2 giugno, che c'è da festeggiare?
2 giugno ad Alba. foto www.targatocn.it |
2 giugno, che c'è da festeggiare ?
E’ il titolo di un bell'articolo di Famiglia Cristiana di
questa settimana, ma io mi ponevo la stessa domanda nei giorni scorsi e l'ho fatto con insistenza crescente a mano a mano che si avvicinava il 2 giugno ...senza purtroppo trovare risposte convincenti, convincenti innanzitutto per me. Oggi poi ce lo
chiedevamo in tanti, al pranzo che ogni
anno, il 2 giugno, la Coop il Mondo di Morazzone organizza per i suoi soci. C’erano
tante amiche e, con quelle con cui condividevo il tavolo, ci siamo detti che
forse una cosa avremmo potuto festeggiarla con convinzione: l’anniversario
dell’esercizio del diritto di voto per le donne.

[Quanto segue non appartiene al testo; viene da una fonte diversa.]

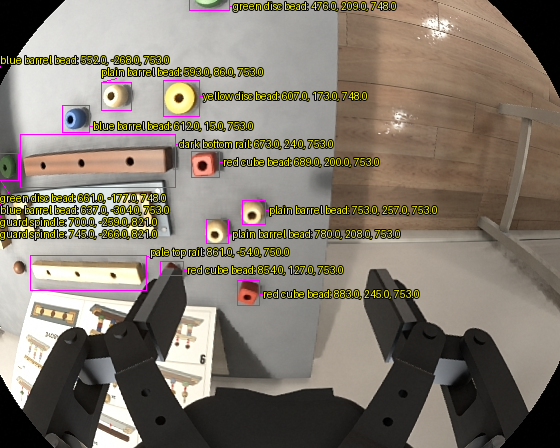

Un diritto sancito il 31 gennaio del 1945, nell’Italia ancora divisa
tra nord e sud dall’occupazione nazista, con
il decreto legislativo luogotenenziale nº 23 del 2 febbraio 1945 del
Governo Bonomi ( poi divenuto diritto costituzionale, previsto dagli artt. 56 e
58 ) ed esercitato per la prima volta in
occasione del Referendum Istituzionale del 2 giugno 1946.
L’Italia
che nasceva dalla Resistenza riconosceva
con quella decisione, non solo la pari dignità uomo-donna ma riconosceva anche
alle donne il ruolo paritario svolto nella conquista della libertà, quasi a promettere un ruolo paritario anche nella
costruzione di una società più giusta e più avanzata, dopo la vittoria sul nazi-fascismo.
Insomma una vera rivoluzione
soprattutto se si considera che ci
vorranno ancora due anni prima che il diritto al suffragio universale fosse solennemente
affermato nella “Universal Declaration of Human Rights”
(
art. 22/3 ) da parte del’Assemblea Generale delle Nazioni Unite, il 10 Dicembre
1948.
Una rivoluzione
che contribuì sostanzialmente a fare della nostra Costituzione quello che oggi è ancora ampiamente ritenuta, e
cioè la “più bella Costituzione del mondo”.
Se i governi che si sono succeduti in questi 67 anni
fossero stati pienamente consapevoli della portata rivoluzionaria contenuta in
quel principio, forse oggi non rileveremmo tra le donne un così allarmante livello di disoccupazione, retribuzioni spesso
inferiori a quelle degli uomini e condizioni di vita caratterizzate spesso da
insicurezza per il futuro e paura per la propria stessa vita a causa di una
violenza maschilista che non conosce limiti né vergogna.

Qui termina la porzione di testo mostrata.